PAL PAC continue d'apporter son soutien de manière continue et American Priorities n'a pas révélé dans quelles courses il participera. Les derniers soutiens de PAL PAC se présentent tous deux aux primaires de juin : le conseiller politique Saikat Chakrabarti en Californie et la membre de l'Assemblée de l'État Claire Valdez à New York.
PAL PAC, qui se décrit comme « une organisation alliée » du projet politique de l’Institut pour la compréhension du Moyen-Orient, a également soutenu les représentants sortants Rashida Tlaib, Ilhan Omar et Summer Lee, qui sont tous des critiques virulentes d’Israël et du soutien américain.
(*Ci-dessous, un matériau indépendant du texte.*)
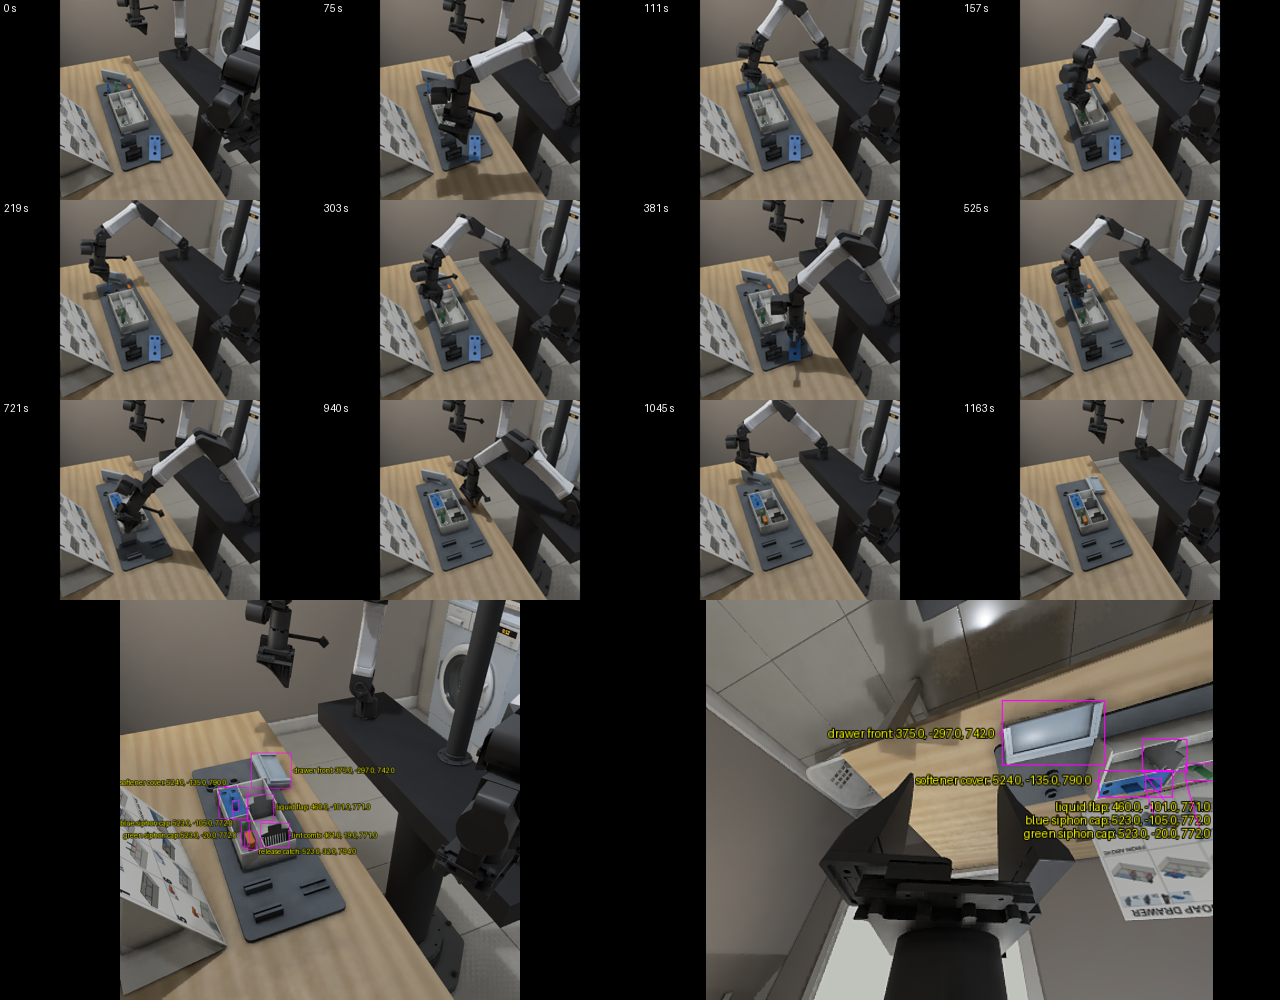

À New York, il a soutenu Valdez ainsi que Darializa Avila Chevalier, qui était une organisatrice d'un campement pro-palestinien en Colombie et une responsable de l'organisation de Zohran Mamdani lors de l'élection du maire.
Alterman a déclaré qu'il ne s'attend pas à ce que les nouveaux PAC pro-palestiniens reçoivent « le genre d'argent qui va à l'AIPAC » – mais il n'est pas sûr de l'importance de cela.
« Même si cela pourrait avoir un certain impact sur quelques élections locales, je ne pense pas que l'argent soit le domaine dans lequel cette position va se faire sentir », a-t-il déclaré, faisant référence à la vague de soutien palestinien parmi les démocrates. «Je pense que c'est dans les bénévoles, dans les porte-à-porte, dans les activistes et dans les médias sociaux.»